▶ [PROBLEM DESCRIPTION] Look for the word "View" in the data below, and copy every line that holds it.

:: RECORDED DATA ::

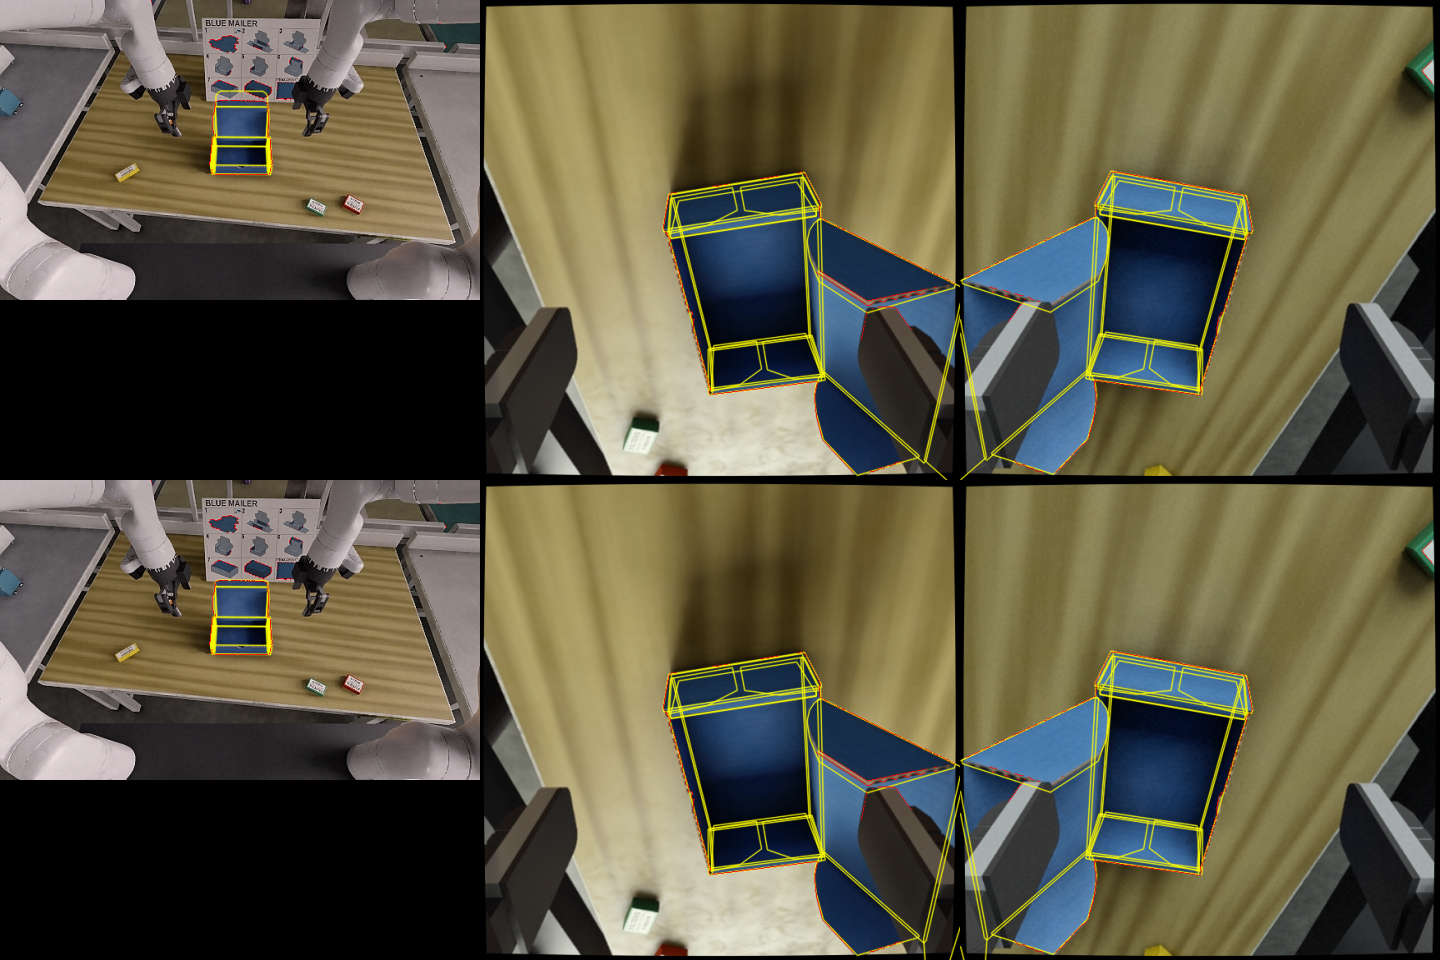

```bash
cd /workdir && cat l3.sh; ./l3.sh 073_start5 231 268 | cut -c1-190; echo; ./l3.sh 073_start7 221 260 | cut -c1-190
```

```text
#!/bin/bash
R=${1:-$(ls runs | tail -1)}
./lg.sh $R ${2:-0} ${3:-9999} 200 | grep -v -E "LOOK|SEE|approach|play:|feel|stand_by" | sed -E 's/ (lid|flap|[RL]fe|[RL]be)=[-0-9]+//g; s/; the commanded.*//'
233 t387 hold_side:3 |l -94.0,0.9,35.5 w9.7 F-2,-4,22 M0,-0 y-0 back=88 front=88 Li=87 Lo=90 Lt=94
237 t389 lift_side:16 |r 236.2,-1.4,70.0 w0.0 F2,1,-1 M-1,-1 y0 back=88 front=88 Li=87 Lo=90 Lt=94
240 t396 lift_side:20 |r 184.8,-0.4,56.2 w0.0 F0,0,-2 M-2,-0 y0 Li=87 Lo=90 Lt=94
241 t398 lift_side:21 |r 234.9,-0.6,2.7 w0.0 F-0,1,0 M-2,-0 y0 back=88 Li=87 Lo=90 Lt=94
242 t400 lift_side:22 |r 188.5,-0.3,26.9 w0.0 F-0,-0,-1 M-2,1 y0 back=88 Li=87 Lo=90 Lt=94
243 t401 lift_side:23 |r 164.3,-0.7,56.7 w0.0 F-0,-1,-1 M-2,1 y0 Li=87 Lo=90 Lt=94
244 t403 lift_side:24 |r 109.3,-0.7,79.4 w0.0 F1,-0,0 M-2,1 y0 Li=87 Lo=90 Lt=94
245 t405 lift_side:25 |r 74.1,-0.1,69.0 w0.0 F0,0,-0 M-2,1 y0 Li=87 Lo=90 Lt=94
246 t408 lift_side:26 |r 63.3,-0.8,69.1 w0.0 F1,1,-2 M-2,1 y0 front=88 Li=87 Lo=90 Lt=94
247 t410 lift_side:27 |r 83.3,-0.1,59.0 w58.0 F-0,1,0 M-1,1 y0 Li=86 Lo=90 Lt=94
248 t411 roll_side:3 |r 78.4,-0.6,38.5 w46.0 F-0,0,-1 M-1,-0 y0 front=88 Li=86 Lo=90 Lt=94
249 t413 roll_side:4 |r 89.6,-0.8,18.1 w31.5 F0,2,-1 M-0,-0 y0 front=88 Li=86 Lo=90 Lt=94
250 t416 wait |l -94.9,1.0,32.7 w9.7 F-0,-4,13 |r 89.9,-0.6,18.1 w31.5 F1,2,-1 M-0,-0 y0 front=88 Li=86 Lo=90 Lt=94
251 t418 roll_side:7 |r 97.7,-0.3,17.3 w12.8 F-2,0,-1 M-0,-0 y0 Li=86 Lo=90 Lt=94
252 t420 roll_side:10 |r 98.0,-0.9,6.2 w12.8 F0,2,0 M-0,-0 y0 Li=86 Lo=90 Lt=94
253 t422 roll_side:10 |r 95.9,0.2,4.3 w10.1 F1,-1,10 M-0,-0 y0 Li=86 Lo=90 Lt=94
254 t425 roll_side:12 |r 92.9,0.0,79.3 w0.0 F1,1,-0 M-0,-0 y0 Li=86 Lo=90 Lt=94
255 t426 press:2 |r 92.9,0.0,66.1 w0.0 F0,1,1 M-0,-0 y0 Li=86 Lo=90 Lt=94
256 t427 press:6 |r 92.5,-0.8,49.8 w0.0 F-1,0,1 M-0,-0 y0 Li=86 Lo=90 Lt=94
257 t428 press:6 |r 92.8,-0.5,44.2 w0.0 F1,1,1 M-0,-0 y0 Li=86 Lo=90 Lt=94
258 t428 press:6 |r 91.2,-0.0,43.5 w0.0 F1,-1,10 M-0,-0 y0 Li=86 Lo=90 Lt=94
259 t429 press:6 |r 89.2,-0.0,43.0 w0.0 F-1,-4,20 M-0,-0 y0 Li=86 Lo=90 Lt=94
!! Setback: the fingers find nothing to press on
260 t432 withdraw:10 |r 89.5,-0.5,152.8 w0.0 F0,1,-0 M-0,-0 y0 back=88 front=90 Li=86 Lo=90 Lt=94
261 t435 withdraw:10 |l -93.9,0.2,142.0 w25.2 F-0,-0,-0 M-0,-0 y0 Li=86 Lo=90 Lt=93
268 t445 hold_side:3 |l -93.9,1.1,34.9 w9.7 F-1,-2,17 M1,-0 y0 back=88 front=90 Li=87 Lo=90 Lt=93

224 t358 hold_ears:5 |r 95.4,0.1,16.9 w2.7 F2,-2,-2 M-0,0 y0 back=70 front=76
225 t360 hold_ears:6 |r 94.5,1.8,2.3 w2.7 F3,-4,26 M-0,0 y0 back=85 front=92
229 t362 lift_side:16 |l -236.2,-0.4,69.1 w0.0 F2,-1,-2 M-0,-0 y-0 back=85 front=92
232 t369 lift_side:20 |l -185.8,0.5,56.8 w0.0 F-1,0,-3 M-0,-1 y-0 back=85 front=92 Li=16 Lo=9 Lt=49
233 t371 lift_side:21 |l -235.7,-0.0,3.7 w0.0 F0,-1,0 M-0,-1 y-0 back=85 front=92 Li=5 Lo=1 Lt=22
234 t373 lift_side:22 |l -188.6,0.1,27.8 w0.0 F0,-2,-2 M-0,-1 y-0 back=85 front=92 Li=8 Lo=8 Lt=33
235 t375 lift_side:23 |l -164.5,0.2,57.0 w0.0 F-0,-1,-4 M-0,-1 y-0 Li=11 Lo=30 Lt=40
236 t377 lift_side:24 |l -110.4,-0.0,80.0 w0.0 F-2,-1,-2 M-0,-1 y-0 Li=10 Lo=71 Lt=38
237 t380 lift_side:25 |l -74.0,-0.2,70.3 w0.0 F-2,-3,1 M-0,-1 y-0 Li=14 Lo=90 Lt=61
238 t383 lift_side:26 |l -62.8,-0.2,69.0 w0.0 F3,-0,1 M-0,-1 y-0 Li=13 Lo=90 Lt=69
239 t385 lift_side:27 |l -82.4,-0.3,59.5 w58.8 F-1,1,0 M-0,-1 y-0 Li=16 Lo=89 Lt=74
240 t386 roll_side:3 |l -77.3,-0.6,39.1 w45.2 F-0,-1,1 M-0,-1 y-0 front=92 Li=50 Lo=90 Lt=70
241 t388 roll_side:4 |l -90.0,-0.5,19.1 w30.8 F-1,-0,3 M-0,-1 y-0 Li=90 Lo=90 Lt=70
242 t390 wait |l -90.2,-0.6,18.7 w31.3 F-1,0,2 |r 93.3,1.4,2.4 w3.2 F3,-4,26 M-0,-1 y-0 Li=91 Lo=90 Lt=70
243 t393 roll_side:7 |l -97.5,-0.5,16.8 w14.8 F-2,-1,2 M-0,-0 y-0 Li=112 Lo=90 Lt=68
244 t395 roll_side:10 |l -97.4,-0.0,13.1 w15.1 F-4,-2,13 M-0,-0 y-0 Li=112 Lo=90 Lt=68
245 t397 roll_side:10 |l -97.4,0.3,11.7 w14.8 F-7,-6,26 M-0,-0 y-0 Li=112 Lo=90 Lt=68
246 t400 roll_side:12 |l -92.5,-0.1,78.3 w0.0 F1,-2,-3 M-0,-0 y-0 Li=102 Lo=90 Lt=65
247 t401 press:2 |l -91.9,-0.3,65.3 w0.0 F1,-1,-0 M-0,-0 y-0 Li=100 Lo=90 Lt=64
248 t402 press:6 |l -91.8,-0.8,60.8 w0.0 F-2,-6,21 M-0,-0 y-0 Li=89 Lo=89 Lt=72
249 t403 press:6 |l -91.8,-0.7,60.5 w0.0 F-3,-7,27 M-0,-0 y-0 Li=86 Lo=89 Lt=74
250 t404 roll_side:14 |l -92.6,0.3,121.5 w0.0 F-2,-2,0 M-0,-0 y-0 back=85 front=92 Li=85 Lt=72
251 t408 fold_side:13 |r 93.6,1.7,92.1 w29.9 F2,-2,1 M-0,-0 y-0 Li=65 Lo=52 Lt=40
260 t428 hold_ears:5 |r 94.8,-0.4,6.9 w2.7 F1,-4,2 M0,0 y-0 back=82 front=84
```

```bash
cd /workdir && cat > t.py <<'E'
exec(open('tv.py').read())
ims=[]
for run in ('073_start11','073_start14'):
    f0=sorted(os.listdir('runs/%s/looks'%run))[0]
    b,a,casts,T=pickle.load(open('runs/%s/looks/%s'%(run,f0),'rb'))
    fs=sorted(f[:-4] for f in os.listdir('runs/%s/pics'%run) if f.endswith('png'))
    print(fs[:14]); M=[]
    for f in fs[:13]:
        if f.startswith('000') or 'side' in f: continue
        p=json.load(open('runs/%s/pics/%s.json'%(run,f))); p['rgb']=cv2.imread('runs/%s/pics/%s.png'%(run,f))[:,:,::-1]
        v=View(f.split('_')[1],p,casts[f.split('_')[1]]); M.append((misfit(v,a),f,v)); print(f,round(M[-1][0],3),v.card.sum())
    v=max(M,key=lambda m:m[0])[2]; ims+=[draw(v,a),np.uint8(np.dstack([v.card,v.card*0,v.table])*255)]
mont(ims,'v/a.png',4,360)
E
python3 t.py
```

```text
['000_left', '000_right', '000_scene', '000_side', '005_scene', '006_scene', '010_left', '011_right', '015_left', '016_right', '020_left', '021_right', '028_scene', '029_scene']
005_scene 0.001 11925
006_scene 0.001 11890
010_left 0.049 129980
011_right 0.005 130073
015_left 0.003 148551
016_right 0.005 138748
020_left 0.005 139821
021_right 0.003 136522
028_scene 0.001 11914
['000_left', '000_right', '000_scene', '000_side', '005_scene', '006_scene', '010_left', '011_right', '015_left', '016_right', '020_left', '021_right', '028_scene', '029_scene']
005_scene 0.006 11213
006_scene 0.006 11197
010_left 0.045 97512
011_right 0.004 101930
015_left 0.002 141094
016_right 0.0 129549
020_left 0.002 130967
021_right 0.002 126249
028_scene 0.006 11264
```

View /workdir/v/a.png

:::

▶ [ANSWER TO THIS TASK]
        v=View(f.split('_')[1],p,casts[f.split('_')[1]]); M.append((misfit(v,a),f,v)); print(f,round(M[-1][0],3),v.card.sum())
View /workdir/v/a.png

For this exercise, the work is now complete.